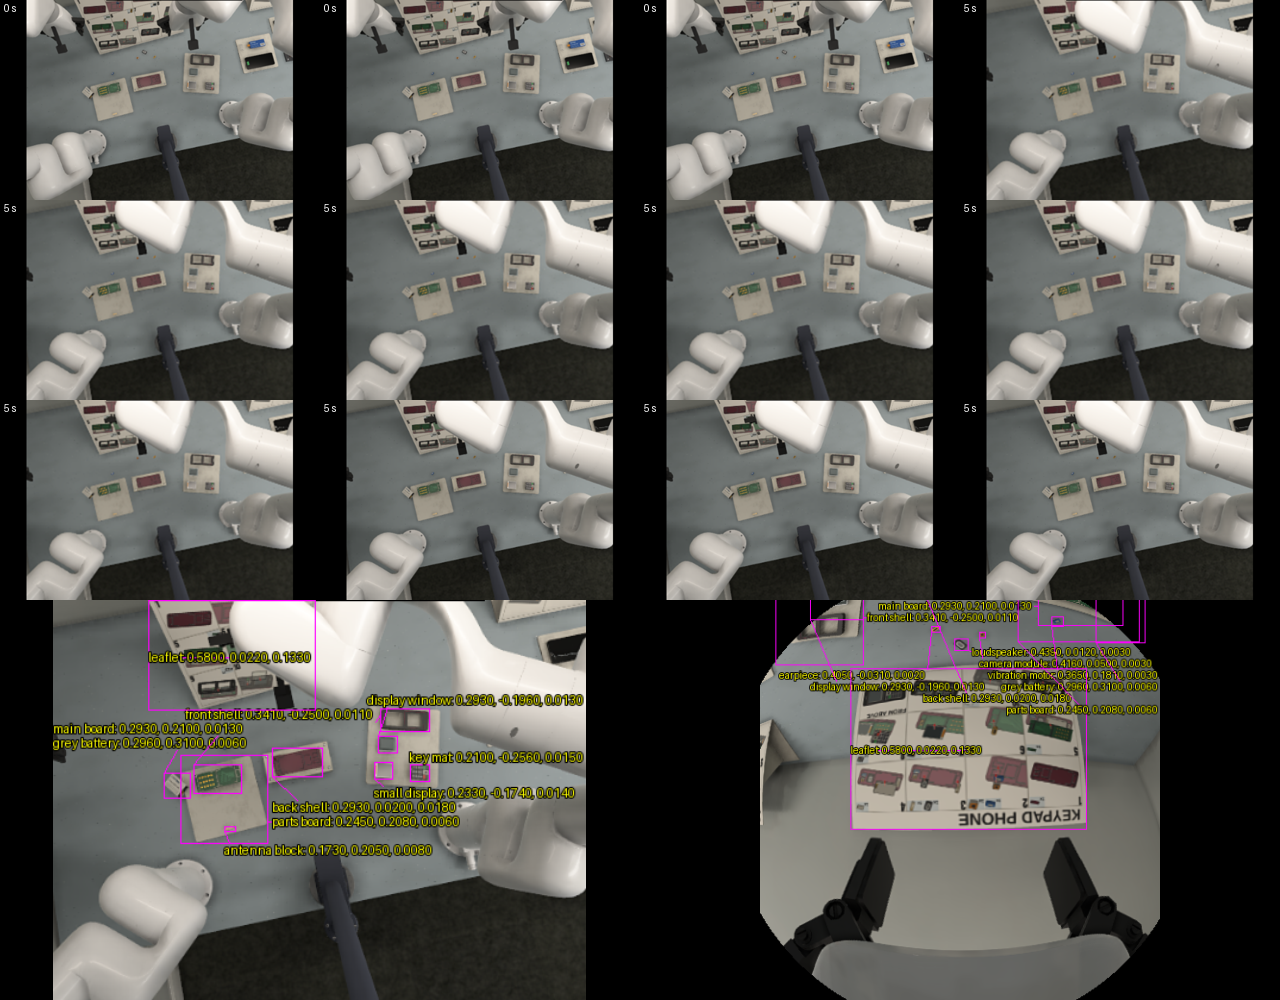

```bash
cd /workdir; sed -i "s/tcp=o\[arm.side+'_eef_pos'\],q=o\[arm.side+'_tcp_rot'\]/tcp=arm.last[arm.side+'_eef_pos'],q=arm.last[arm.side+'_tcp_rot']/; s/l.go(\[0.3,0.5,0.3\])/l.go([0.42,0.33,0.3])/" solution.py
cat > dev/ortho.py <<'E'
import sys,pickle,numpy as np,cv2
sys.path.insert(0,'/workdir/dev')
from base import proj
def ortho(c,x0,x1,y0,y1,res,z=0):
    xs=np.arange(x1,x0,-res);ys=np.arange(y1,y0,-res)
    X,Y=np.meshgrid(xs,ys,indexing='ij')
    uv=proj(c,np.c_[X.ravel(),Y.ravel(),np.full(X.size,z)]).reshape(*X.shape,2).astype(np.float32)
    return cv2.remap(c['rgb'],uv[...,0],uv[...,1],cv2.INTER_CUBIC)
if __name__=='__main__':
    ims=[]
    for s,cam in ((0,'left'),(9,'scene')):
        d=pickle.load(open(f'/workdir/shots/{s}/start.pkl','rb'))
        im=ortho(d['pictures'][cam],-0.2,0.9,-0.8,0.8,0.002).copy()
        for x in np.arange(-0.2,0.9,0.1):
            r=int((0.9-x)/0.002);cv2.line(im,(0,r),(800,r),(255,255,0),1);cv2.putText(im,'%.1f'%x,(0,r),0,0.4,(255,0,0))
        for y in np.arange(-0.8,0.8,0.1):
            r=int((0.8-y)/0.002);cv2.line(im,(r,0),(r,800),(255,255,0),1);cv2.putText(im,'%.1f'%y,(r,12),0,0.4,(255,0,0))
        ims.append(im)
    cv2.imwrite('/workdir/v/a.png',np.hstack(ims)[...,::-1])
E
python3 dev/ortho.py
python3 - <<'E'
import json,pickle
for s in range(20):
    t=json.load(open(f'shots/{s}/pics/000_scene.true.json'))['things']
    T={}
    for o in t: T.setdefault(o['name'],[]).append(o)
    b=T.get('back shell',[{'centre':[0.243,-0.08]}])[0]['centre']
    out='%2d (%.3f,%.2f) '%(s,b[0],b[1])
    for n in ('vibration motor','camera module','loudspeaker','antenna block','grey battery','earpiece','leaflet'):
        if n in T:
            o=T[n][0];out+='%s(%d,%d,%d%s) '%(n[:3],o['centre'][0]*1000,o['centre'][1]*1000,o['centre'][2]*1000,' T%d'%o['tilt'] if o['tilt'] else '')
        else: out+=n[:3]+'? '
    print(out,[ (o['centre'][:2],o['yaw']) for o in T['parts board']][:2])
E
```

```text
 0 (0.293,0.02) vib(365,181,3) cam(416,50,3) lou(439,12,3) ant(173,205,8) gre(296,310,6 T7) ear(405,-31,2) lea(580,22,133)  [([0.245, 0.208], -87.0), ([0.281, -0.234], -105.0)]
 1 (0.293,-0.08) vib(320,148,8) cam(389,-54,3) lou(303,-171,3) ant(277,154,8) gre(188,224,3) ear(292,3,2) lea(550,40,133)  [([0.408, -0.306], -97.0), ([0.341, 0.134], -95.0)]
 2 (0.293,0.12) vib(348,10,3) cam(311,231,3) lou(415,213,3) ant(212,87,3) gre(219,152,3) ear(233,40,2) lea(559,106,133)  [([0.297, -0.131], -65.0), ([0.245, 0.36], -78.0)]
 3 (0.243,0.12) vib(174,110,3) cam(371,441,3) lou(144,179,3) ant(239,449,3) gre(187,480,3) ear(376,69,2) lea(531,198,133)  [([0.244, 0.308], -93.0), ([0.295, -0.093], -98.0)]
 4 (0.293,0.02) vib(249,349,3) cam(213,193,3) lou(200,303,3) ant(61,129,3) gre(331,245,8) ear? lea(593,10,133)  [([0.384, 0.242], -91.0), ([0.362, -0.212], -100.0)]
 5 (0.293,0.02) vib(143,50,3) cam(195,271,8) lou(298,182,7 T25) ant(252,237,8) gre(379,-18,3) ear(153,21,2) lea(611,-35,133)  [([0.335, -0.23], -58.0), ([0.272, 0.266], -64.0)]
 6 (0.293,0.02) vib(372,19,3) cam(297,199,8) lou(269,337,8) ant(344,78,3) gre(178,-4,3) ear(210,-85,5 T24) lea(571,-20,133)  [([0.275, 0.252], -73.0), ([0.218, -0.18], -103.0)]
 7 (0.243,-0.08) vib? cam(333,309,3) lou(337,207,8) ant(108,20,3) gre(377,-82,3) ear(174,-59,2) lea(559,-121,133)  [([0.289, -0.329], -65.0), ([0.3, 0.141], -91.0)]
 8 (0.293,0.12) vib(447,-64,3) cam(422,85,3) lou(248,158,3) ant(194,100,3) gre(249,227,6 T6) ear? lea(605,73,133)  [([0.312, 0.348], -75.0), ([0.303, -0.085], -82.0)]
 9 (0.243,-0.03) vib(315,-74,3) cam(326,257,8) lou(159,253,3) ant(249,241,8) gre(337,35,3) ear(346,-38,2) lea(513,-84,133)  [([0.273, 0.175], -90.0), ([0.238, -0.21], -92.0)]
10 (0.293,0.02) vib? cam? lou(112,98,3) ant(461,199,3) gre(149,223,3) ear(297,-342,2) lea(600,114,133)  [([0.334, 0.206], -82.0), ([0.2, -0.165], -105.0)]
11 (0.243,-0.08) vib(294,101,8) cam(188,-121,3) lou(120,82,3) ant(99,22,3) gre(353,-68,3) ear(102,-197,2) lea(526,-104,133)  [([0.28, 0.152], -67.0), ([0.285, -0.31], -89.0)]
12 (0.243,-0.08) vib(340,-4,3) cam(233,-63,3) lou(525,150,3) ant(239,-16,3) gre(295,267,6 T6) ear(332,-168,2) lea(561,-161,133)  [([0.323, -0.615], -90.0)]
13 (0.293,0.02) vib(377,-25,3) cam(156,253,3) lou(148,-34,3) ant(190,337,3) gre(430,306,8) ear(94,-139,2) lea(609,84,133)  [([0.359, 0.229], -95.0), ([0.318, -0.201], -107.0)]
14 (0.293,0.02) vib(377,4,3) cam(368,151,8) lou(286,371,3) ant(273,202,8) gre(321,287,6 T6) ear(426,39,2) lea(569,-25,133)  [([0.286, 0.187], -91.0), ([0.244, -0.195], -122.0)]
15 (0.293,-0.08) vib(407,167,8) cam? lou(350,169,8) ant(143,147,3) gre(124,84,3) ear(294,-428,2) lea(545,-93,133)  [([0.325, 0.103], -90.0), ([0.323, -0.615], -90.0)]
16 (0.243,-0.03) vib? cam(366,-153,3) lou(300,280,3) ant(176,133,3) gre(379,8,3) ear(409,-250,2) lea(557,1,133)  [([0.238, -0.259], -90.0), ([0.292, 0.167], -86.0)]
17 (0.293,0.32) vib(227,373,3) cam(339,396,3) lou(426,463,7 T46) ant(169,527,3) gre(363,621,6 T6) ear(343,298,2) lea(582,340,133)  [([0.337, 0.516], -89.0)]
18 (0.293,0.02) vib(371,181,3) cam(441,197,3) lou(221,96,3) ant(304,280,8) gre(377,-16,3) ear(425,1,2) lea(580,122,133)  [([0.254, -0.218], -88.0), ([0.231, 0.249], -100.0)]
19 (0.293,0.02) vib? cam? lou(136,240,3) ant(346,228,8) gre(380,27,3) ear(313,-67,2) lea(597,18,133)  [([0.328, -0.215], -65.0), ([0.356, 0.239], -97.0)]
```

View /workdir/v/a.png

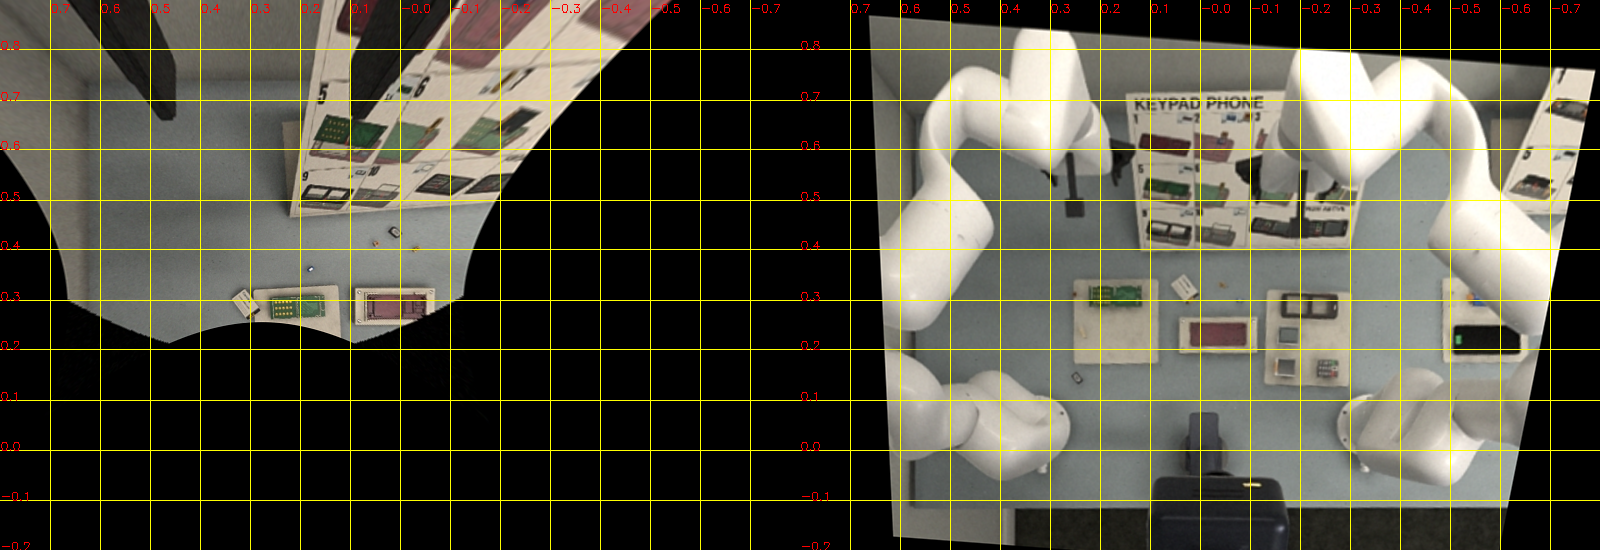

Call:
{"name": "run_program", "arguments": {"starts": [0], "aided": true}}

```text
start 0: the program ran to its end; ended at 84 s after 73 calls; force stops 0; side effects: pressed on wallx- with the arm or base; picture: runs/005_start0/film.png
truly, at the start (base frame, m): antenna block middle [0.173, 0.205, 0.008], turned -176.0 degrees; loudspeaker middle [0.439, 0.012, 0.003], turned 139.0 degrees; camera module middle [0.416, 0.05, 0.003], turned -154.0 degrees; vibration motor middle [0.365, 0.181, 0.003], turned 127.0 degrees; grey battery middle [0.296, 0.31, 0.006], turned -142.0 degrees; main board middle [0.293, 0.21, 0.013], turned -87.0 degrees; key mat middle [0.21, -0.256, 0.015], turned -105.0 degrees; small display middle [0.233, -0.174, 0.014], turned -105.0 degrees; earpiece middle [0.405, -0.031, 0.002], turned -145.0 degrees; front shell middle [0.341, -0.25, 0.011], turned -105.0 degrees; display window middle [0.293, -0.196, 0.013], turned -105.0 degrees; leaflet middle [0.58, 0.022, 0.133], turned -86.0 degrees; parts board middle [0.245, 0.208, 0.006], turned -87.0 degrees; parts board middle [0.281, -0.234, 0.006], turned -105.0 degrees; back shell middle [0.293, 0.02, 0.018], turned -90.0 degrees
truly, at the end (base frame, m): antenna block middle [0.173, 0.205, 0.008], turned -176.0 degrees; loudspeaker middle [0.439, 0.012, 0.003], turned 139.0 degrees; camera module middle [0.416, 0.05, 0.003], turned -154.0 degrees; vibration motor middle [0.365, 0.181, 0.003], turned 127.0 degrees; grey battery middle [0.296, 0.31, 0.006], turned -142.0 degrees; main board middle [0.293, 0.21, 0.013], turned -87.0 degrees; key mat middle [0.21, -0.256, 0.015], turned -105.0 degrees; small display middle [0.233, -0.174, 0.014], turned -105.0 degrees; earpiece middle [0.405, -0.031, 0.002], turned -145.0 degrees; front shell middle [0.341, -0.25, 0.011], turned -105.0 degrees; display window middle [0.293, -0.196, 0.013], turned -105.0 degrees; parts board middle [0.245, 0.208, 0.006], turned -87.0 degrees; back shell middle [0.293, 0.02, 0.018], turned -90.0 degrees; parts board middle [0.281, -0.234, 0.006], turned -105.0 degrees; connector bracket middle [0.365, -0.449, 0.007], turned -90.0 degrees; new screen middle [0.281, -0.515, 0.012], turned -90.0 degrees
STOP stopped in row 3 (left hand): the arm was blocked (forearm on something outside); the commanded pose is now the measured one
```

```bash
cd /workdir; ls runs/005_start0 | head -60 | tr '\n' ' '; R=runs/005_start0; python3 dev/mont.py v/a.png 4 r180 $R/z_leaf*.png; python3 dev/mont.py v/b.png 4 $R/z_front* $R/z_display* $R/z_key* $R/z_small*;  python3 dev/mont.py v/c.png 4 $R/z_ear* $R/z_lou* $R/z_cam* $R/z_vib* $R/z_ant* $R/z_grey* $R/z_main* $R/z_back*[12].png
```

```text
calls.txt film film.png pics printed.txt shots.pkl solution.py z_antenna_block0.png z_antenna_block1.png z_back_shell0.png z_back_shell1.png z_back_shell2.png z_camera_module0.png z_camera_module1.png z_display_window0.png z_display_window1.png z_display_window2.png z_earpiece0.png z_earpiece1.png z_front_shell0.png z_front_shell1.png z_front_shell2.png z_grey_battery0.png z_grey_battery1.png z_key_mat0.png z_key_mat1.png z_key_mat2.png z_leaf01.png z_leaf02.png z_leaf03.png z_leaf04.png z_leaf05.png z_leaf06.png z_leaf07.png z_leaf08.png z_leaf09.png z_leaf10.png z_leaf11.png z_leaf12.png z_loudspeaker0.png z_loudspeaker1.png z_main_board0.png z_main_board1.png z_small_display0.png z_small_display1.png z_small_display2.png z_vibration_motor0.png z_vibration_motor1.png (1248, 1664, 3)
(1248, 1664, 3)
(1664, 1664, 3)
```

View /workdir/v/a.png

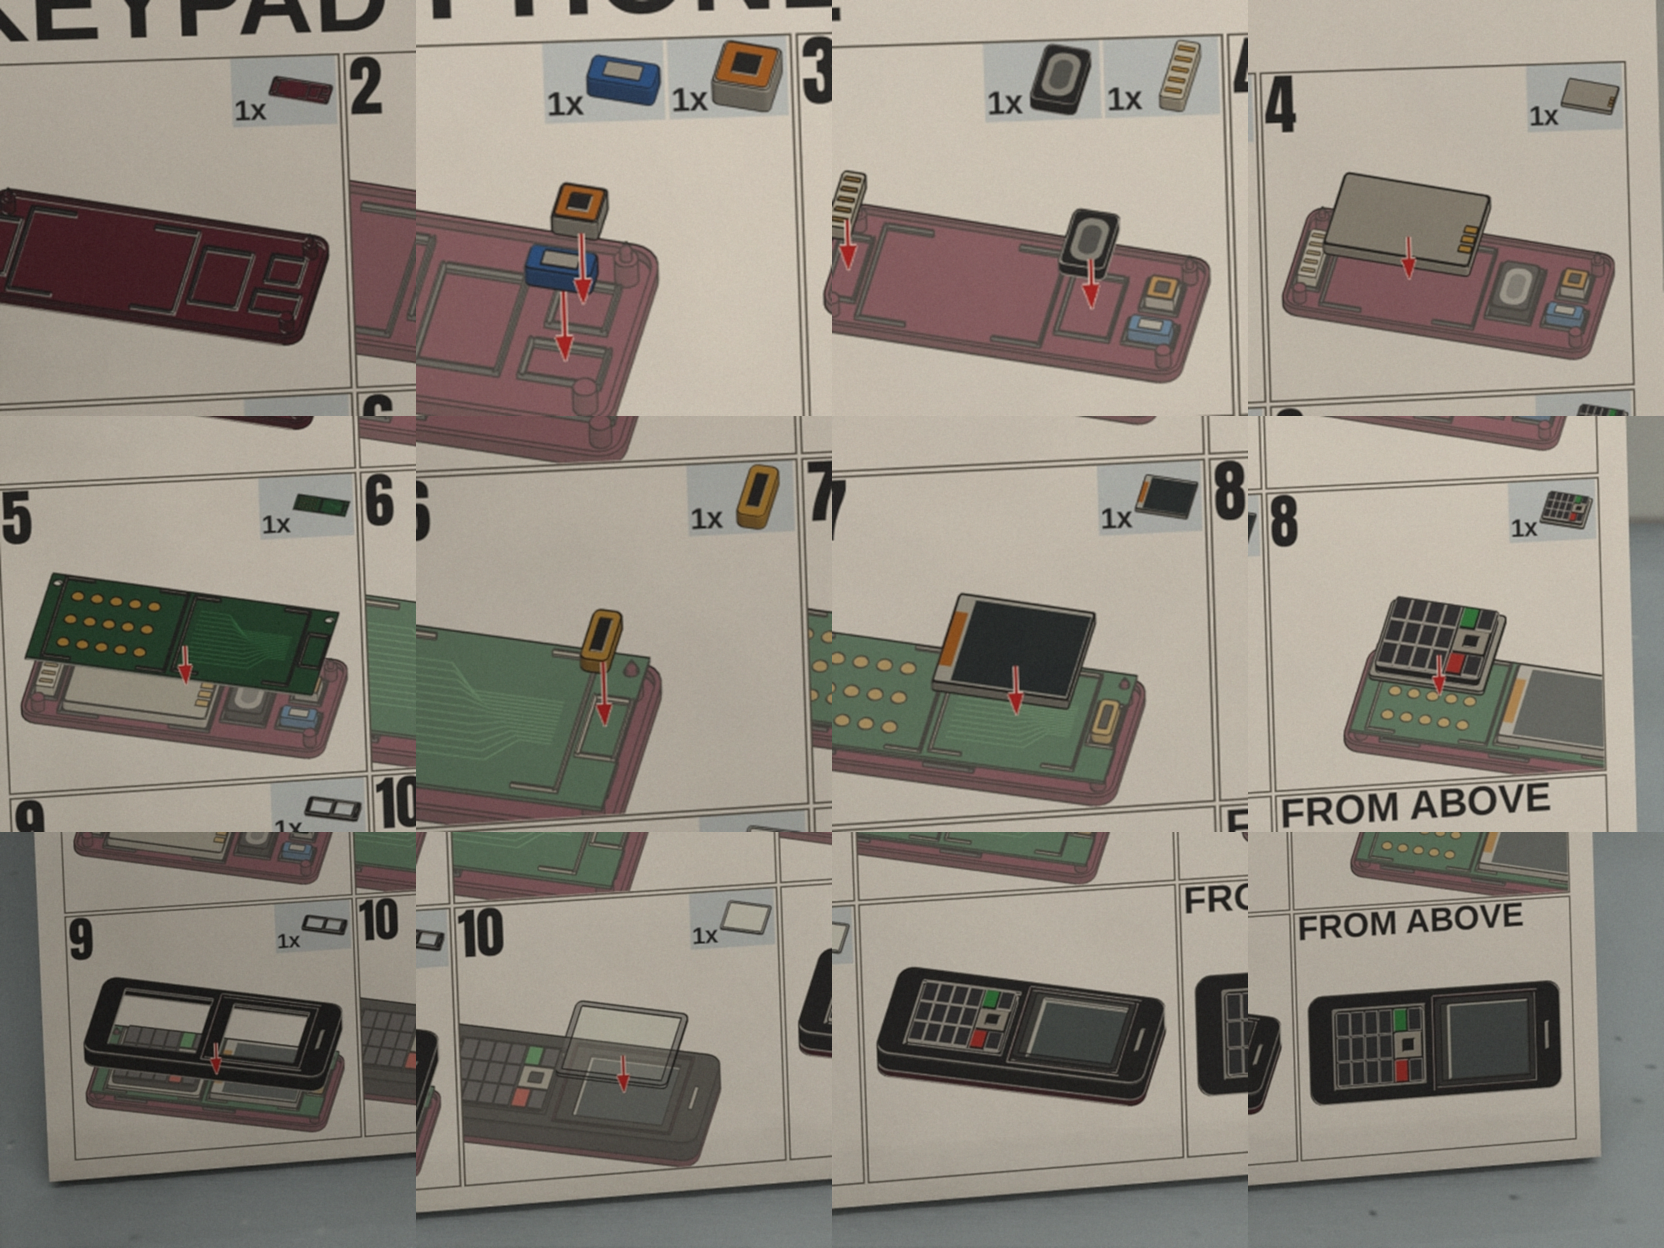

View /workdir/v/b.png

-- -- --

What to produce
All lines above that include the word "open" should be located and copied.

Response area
        d=pickle.load(open(f'/workdir/shots/{s}/start.pkl','rb'))
    t=json.load(open(f'shots/{s}/pics/000_scene.true.json'))['things']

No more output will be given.